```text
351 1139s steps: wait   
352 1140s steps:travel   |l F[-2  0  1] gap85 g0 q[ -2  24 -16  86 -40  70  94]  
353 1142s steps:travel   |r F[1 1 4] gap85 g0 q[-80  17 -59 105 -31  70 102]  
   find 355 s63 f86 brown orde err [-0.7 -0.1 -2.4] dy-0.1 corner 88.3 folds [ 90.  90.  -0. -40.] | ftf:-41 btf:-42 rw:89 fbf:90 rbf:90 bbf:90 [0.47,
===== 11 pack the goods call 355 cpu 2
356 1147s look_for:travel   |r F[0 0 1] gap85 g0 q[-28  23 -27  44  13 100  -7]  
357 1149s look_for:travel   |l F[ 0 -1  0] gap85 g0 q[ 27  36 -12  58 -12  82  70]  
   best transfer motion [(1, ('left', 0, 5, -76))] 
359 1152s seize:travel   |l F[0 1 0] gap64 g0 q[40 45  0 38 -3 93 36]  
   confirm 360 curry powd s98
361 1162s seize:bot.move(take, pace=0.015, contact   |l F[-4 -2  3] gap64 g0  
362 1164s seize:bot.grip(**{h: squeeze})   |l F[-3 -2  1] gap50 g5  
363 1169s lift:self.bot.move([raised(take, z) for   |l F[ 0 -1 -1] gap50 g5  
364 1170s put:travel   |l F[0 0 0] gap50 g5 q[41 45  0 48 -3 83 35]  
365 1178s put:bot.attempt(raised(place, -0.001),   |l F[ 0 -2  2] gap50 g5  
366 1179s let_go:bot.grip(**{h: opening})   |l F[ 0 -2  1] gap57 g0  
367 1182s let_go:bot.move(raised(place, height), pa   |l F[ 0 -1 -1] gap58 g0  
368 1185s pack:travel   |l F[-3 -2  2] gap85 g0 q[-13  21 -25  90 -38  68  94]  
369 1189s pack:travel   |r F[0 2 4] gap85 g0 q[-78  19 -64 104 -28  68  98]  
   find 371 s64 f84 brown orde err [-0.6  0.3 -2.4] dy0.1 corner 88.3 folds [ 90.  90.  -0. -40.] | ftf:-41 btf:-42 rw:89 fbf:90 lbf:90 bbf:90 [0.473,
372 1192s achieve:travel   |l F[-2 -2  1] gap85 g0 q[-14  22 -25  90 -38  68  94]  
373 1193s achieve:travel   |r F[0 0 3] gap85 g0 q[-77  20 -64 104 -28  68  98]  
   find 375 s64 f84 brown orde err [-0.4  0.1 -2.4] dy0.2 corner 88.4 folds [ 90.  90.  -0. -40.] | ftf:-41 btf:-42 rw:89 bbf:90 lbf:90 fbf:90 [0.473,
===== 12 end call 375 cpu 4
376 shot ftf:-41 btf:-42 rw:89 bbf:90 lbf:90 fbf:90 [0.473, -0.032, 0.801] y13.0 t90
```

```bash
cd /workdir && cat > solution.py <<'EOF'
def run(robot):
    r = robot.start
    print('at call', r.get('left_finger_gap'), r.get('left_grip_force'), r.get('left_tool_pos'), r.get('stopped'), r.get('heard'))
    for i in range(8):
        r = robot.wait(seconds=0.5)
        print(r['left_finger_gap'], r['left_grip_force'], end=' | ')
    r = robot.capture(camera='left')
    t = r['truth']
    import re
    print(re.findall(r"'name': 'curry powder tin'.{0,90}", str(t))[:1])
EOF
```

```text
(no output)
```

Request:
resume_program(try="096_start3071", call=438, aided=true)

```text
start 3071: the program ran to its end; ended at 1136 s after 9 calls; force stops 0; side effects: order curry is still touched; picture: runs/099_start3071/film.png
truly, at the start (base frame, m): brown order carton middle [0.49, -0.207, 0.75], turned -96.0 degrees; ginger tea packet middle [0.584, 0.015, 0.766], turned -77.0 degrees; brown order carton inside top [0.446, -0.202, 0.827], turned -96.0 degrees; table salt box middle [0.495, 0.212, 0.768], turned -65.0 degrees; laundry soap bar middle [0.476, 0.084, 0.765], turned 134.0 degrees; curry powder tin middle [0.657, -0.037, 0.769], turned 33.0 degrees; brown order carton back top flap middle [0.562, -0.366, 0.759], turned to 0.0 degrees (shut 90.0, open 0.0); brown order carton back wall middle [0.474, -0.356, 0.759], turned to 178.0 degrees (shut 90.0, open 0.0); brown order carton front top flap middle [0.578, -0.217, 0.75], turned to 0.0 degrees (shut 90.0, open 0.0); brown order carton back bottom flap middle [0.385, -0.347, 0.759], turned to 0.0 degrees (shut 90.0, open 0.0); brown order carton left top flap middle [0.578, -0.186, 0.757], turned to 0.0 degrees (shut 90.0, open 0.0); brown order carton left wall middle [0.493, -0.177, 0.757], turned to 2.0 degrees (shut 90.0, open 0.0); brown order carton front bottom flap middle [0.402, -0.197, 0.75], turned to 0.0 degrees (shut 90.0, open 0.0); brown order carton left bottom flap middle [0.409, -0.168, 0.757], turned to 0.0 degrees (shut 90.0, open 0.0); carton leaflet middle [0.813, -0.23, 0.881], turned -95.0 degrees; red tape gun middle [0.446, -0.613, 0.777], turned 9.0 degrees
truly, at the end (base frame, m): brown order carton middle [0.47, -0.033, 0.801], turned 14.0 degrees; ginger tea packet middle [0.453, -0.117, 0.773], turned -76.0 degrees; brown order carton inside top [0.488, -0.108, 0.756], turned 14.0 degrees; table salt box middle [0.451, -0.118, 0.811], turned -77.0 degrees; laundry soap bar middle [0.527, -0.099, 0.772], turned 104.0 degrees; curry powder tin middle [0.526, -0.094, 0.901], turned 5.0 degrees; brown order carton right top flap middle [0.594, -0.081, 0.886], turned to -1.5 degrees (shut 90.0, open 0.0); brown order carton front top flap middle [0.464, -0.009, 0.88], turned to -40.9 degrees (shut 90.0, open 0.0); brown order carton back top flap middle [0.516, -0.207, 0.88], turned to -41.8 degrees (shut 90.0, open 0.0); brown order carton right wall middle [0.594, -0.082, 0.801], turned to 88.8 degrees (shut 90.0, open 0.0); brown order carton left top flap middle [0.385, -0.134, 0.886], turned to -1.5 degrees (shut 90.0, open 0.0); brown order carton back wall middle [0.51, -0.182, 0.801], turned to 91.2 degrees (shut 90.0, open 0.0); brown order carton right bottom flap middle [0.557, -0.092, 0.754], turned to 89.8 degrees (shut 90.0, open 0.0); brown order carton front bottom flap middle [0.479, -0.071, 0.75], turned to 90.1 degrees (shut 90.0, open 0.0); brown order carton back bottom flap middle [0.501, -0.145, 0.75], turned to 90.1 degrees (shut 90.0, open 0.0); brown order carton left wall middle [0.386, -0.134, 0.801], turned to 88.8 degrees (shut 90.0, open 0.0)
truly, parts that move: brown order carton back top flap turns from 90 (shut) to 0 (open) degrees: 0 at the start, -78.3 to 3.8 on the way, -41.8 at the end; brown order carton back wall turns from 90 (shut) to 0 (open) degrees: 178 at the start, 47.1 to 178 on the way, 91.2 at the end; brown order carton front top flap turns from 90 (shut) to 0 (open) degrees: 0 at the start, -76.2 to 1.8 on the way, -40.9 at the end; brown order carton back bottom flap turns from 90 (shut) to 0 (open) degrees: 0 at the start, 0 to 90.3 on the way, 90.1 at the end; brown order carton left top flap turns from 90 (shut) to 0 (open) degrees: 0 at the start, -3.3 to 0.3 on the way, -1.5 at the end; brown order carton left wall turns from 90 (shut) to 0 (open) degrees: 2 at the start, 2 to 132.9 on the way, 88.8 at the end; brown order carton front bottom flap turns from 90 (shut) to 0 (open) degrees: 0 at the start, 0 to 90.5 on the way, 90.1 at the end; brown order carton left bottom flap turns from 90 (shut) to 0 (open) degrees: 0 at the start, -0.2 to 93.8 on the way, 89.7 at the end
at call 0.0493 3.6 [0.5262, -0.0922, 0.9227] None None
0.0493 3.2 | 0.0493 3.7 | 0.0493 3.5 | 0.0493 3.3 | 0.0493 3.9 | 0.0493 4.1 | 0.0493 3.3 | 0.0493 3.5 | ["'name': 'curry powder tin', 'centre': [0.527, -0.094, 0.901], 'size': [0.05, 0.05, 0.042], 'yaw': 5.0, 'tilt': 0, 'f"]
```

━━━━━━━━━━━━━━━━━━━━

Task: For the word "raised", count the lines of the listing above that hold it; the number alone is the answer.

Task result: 3